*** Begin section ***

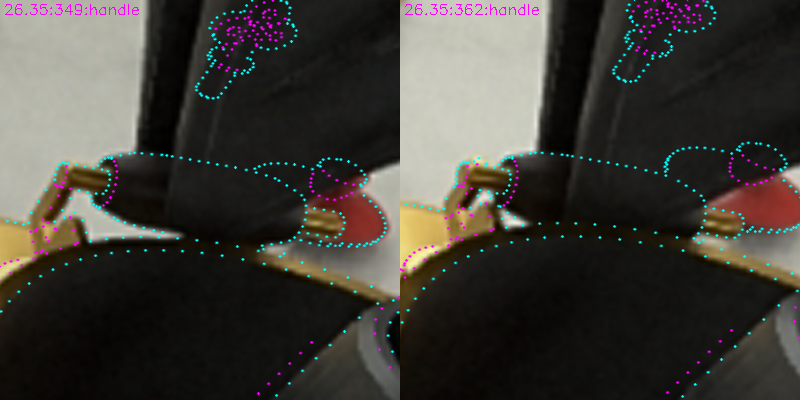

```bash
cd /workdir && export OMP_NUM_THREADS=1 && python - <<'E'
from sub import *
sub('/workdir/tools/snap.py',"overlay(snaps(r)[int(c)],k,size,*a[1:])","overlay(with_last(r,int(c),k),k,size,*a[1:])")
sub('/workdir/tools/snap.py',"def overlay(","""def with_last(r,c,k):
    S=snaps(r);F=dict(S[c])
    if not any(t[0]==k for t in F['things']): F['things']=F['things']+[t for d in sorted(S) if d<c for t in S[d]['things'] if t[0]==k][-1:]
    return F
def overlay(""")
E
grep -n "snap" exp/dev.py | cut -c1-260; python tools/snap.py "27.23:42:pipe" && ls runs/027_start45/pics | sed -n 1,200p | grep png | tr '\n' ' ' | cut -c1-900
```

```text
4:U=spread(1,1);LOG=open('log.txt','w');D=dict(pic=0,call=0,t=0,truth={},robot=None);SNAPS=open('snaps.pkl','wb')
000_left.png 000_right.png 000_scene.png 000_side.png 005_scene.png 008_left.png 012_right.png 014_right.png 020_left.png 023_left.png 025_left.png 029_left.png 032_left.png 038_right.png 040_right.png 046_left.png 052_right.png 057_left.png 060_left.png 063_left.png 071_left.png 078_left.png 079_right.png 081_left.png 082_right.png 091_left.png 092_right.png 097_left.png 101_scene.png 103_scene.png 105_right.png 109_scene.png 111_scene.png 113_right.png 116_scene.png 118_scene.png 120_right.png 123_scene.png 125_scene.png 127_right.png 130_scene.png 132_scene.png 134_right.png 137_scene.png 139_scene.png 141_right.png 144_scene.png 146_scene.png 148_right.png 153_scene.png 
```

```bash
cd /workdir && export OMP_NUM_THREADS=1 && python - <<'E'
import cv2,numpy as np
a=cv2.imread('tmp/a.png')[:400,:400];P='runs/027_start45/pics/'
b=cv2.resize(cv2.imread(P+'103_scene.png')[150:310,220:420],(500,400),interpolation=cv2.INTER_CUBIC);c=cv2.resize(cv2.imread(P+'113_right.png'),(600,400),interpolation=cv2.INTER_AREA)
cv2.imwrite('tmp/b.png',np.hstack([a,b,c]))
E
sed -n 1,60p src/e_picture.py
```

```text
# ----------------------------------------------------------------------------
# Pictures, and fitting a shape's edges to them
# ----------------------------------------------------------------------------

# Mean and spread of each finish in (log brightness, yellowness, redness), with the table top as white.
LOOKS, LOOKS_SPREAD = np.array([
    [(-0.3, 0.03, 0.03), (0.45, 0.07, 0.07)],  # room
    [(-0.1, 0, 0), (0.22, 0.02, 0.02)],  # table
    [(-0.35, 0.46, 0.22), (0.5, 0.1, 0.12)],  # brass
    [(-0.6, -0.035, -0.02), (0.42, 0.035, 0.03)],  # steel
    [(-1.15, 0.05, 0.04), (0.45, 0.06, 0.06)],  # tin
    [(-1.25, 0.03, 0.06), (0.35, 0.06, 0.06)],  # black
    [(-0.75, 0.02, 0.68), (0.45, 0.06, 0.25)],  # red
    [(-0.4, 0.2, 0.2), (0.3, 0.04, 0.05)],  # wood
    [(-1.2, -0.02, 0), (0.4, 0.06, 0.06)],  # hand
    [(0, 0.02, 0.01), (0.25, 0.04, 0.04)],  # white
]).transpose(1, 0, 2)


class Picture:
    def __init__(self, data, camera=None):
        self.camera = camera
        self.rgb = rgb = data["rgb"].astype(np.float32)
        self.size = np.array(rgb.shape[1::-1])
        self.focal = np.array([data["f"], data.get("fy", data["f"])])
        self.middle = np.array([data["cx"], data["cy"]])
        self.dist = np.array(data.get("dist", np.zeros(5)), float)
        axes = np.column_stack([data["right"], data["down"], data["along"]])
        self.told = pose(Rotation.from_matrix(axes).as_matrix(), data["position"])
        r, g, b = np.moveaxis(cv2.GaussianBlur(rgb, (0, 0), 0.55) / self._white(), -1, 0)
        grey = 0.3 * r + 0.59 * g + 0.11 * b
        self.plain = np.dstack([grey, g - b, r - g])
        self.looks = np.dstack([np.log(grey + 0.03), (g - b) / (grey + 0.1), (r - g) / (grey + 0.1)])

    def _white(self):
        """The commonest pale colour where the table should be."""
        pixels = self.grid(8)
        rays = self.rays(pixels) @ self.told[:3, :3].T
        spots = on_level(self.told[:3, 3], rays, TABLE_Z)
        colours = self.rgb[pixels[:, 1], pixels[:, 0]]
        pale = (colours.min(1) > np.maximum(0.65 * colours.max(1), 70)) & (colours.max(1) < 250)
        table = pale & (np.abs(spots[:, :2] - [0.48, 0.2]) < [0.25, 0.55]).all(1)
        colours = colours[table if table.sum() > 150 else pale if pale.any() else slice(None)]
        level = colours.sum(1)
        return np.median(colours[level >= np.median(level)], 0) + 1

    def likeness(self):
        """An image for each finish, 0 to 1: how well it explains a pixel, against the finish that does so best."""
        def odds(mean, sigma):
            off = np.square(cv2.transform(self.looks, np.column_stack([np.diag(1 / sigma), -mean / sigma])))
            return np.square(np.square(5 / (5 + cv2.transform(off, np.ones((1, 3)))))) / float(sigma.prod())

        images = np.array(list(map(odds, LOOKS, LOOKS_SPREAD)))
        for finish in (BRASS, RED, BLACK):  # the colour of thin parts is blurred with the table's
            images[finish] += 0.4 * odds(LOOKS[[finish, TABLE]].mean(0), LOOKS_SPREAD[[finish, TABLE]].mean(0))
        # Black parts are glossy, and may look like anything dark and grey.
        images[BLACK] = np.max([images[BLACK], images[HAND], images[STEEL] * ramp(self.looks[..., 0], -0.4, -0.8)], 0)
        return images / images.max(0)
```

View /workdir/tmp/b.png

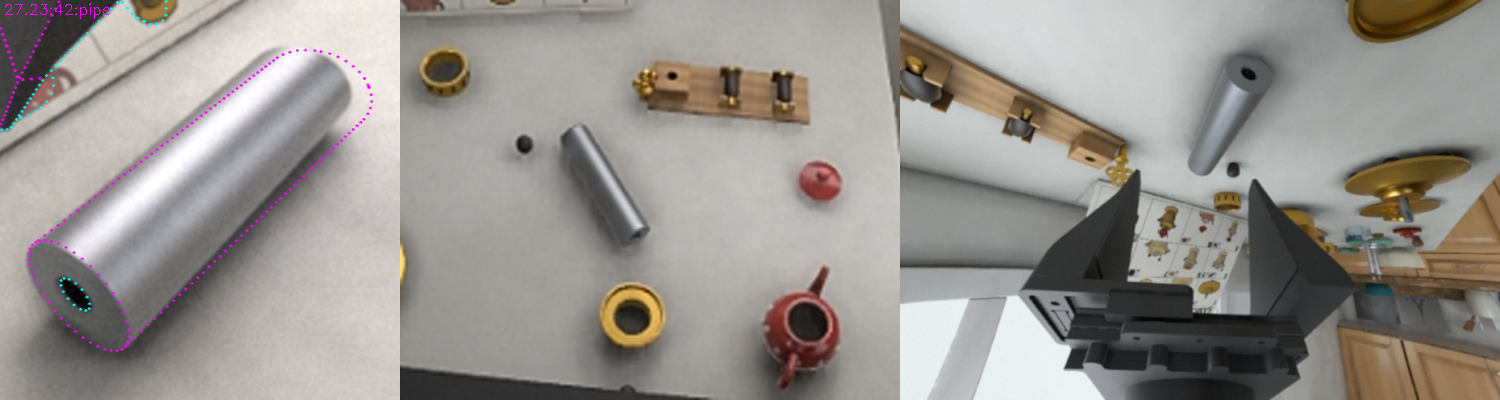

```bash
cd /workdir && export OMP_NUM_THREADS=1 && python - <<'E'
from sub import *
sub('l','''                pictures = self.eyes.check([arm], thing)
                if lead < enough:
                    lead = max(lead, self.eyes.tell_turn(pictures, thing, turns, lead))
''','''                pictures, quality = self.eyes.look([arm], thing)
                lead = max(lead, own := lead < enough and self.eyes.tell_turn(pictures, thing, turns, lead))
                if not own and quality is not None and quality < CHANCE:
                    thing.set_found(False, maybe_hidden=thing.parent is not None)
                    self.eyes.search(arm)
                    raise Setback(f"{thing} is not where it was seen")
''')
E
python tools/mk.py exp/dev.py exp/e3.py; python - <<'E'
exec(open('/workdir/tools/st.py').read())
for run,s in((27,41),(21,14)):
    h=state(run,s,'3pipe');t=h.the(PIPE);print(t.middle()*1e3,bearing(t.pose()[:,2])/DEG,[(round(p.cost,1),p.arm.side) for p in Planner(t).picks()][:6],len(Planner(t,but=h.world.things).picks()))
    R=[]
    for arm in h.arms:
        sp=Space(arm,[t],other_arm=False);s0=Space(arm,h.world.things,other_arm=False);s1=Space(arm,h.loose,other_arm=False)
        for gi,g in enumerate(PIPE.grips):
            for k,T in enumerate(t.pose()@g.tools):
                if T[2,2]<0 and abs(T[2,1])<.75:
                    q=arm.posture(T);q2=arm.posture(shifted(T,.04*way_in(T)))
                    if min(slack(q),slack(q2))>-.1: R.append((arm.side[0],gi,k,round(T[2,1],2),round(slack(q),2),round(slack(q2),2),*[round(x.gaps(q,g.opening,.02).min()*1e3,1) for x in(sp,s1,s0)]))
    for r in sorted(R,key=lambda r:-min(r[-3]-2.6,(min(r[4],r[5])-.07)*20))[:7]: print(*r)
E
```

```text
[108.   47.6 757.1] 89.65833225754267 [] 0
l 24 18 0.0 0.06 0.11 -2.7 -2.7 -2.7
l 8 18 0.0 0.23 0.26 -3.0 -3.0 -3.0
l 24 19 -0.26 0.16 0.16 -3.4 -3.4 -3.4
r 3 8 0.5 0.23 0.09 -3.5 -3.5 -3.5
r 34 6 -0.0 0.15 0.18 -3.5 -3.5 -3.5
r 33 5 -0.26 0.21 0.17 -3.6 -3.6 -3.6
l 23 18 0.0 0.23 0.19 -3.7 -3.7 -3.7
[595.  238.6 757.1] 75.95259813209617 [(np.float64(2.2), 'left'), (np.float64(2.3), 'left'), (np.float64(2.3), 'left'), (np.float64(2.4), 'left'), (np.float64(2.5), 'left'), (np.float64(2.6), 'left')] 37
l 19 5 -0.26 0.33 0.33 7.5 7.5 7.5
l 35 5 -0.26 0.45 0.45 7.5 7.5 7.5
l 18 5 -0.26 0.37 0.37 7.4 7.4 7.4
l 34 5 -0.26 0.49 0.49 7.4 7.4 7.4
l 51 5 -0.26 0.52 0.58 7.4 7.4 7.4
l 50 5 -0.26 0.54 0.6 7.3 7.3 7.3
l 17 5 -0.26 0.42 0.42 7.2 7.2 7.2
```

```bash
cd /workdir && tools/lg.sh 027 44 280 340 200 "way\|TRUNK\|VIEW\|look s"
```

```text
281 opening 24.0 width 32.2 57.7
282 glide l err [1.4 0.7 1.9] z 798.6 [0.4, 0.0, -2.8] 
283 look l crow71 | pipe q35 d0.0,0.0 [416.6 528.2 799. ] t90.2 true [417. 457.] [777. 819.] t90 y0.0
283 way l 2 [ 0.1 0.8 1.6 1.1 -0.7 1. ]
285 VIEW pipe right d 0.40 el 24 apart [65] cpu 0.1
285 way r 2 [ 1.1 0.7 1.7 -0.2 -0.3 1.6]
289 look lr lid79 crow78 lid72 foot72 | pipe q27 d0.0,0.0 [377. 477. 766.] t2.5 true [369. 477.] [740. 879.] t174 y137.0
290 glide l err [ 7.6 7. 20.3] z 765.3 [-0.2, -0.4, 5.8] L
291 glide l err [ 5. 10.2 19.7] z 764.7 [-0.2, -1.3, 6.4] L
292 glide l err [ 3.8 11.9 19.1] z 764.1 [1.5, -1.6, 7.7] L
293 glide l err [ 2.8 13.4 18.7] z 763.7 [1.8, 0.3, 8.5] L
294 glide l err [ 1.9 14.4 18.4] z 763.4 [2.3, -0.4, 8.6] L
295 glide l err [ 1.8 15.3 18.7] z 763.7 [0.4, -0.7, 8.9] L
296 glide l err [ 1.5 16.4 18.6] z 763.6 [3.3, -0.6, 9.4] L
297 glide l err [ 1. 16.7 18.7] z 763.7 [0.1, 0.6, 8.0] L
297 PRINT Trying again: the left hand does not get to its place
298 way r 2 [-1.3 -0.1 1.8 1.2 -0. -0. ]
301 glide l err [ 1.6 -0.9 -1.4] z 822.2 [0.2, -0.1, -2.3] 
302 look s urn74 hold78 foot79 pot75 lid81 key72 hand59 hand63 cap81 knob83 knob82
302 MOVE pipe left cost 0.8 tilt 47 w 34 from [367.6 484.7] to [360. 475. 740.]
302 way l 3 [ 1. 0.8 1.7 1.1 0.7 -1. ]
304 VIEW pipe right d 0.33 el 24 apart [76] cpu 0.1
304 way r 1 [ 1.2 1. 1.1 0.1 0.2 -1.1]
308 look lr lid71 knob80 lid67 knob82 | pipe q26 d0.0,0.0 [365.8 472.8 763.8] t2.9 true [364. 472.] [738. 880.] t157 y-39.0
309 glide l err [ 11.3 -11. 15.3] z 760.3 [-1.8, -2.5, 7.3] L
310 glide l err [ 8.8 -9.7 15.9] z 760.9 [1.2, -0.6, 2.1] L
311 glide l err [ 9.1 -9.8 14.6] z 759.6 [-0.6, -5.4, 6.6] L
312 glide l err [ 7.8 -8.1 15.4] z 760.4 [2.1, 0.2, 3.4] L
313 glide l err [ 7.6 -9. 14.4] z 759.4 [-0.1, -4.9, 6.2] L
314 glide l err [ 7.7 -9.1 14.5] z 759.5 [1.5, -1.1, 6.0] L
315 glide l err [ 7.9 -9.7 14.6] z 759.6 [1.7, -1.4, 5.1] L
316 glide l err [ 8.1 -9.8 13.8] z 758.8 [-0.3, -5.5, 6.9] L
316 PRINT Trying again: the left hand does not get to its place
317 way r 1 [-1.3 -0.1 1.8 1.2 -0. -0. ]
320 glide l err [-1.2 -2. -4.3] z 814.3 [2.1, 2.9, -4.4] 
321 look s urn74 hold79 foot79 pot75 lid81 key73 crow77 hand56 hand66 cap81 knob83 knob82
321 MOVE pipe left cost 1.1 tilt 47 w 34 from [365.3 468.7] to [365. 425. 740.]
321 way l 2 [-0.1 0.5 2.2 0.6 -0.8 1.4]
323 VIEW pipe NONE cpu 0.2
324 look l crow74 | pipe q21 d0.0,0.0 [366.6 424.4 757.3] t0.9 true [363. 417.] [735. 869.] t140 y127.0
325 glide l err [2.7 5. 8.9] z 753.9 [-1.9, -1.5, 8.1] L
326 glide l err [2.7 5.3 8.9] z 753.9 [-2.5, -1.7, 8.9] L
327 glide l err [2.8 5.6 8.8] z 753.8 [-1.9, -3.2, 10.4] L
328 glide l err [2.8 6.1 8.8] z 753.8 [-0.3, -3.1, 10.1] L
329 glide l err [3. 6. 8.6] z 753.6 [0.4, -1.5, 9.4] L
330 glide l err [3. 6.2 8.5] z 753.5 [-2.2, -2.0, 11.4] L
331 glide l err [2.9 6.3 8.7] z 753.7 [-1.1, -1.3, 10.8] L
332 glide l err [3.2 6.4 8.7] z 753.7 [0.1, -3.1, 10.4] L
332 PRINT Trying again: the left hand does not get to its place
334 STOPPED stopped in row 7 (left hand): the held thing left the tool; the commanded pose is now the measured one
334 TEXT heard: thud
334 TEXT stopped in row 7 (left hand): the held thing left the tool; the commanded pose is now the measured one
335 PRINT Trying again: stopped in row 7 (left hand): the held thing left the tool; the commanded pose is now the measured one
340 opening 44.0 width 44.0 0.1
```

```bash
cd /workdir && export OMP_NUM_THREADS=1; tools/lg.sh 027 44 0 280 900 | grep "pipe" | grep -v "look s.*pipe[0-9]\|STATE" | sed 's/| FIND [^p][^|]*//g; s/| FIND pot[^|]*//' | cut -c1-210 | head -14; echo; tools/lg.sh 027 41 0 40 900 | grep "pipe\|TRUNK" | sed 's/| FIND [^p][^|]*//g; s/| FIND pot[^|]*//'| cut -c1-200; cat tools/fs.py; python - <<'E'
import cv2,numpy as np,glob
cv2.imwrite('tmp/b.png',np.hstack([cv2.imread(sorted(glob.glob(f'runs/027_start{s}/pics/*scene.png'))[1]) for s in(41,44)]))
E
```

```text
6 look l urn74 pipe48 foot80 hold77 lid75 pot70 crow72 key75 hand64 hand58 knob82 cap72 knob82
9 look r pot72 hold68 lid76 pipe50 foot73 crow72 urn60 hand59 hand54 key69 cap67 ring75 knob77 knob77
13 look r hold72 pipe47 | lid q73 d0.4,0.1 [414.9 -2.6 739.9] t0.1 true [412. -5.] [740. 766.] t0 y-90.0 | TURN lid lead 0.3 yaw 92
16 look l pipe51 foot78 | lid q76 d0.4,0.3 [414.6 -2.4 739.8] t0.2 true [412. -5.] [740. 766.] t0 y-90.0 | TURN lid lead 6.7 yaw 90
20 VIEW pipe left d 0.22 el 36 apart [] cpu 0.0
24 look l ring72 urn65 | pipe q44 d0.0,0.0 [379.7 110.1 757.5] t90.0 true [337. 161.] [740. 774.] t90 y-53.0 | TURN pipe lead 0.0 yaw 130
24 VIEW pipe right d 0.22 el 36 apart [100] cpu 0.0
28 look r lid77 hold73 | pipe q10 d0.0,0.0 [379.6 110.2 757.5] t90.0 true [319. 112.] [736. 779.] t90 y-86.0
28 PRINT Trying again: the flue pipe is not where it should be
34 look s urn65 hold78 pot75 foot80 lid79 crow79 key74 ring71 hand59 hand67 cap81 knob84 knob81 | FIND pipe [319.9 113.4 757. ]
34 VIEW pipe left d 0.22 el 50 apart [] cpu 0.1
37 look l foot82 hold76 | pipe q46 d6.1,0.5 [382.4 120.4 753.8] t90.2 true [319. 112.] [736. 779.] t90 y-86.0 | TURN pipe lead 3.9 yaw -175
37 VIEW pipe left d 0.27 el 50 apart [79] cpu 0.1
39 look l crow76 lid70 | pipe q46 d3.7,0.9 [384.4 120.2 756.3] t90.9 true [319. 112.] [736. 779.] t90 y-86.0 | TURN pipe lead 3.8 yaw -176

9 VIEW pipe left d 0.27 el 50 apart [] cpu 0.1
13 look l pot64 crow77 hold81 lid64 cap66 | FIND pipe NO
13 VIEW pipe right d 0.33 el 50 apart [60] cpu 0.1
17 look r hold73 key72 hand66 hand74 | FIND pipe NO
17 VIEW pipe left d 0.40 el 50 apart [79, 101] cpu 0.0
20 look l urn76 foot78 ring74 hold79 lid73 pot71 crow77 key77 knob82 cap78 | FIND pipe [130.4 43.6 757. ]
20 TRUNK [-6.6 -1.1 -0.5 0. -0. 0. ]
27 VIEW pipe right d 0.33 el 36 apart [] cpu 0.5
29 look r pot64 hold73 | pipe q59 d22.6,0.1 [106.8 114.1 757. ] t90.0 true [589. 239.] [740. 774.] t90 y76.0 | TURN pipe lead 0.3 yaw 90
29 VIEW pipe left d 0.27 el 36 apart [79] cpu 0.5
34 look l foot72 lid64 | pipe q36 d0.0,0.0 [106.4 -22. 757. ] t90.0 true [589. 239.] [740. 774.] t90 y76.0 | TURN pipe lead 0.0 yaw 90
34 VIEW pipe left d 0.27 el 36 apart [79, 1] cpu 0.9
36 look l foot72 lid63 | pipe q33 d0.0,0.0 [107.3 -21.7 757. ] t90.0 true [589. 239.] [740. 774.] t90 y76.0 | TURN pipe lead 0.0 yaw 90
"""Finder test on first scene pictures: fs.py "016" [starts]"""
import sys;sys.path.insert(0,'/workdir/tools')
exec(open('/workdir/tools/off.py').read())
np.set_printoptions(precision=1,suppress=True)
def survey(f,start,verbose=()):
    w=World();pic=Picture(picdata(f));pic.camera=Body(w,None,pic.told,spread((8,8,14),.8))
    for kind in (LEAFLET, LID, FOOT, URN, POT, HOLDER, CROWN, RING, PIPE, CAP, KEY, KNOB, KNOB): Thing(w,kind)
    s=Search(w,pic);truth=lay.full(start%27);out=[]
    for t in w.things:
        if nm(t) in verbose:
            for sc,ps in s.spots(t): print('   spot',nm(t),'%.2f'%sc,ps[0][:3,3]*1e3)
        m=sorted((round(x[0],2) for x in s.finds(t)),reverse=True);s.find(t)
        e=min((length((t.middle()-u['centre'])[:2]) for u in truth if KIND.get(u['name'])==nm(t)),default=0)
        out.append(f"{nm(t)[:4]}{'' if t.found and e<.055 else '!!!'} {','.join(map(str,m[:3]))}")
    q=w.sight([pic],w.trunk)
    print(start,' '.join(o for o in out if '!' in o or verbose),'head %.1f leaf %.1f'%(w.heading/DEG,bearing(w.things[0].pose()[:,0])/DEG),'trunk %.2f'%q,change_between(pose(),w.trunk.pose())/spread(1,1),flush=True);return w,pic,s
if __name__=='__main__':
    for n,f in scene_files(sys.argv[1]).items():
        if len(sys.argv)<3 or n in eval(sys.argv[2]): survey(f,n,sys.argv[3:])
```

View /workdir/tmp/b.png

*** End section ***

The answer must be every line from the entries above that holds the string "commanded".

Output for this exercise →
334 STOPPED stopped in row 7 (left hand): the held thing left the tool; the commanded pose is now the measured one
334 TEXT stopped in row 7 (left hand): the held thing left the tool; the commanded pose is now the measured one
335 PRINT Trying again: stopped in row 7 (left hand): the held thing left the tool; the commanded pose is now the measured one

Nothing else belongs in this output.